Так я и сбыл его с рук; но через месяц он вдруг снова предстал моему изумленному взору, и уже не с веселою улыбкою, а в самом строгом чине и начал на вы.
— Вы, — говорит, — на меня когда-то роптали и сердились.
— Никогда, — отвечаю, — я на вас не роптал.
Думаю, черт с тобой совсем: еще и за это достанется.
— Нет, уж это, — говорит, — мне обстоятельно известно; вы даже обо мне никогда ничего не говорите, и тогда, когда я к вам, как к товарищу, с общею радостною вестью приехал, вы и тут меня приняли с недоверием; но бог с вами, я вам все это прощаю. Мы давно знакомы, но вы, вероятно, не знаете моих правил: мои правила таковы, чтобы за всякое зло платить добром.
«Да, — думаю себе, — знаю я: ты до дна маслян, только тобой подавишься», и говорю:
— Вы очень добры.
— Совсем нет; но это, извините меня, самое злое и самое тонкое мщение — платить добром за оскорбления. Вот в чем вопрос: хотите ли вы ехать за границу?
— Как, — говорю, — за какую за границу?
— За какую! Уж, конечно, за западную: в Париж, в Лондон, — в Лондоне теперь чудные дела делаются * …Что там только печатается!.. Там восходит наша звезда * , хотите почитать?
— Нет, — говорю, — не хочу.
— Но отчего же?
— Да так, не хочу, да и только…
— И ехать не хотите?
— Нет, ехать хочу, но…
— Что за но…
— Но меня, — говорю, — не пустят за границу.
— Отчего это не пустят? — и Постельников захохотал. — Не оттого ли, что ты именинник-то четырнадцатого декабря… Э, брат, это уже все назади осталось; теперь на политику иной взгляд, и нынче даже не такие вещи ничего не значат. Я, я, — понимаешь, ятебе отвечаю, что тебя пустят. Ты в отпуск хочешь или в отставку?

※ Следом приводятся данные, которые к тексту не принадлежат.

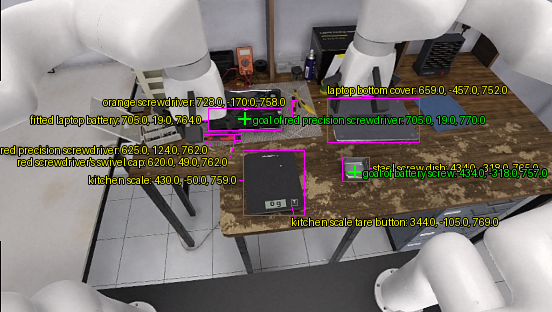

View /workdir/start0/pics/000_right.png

— Ах, зачем же, — отвечаю, — в отпуск! Нет, уж я, если только можно, в чистую отставку хочу.
— Ступай и в отставку, подавай по болезни рапорт — и катай за границу.

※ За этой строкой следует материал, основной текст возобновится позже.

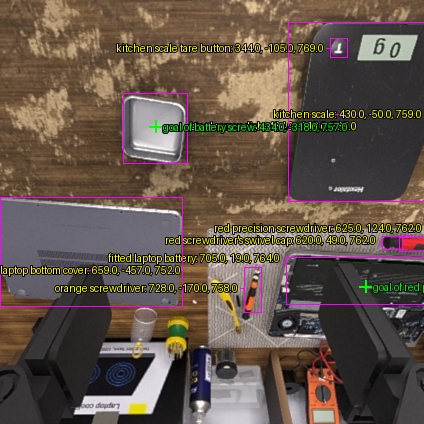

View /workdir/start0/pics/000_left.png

— Да мне никто и свидетельства, — говорю, — не даст, что я болен.
Постельников меня за это даже обругал.
— Дурак! — говорит, — ты извини меня: просто дурак! Да ты не хочешь ли, я тебе достану свидетельство, что ты во второй половине беременности?
— Ну, уж это, — говорю, — ты вздор несешь!
— Держишь пари?
— И пари не хочу.
— Нет, пари! держи пари.
И сам руку протягивает.
— Нечего, — говорю, — и пари держать, потому что все это вздор.
— Нет, ты держи со мною пари.
— Сделай милость, — говорю, — отстань, мне это неприятно.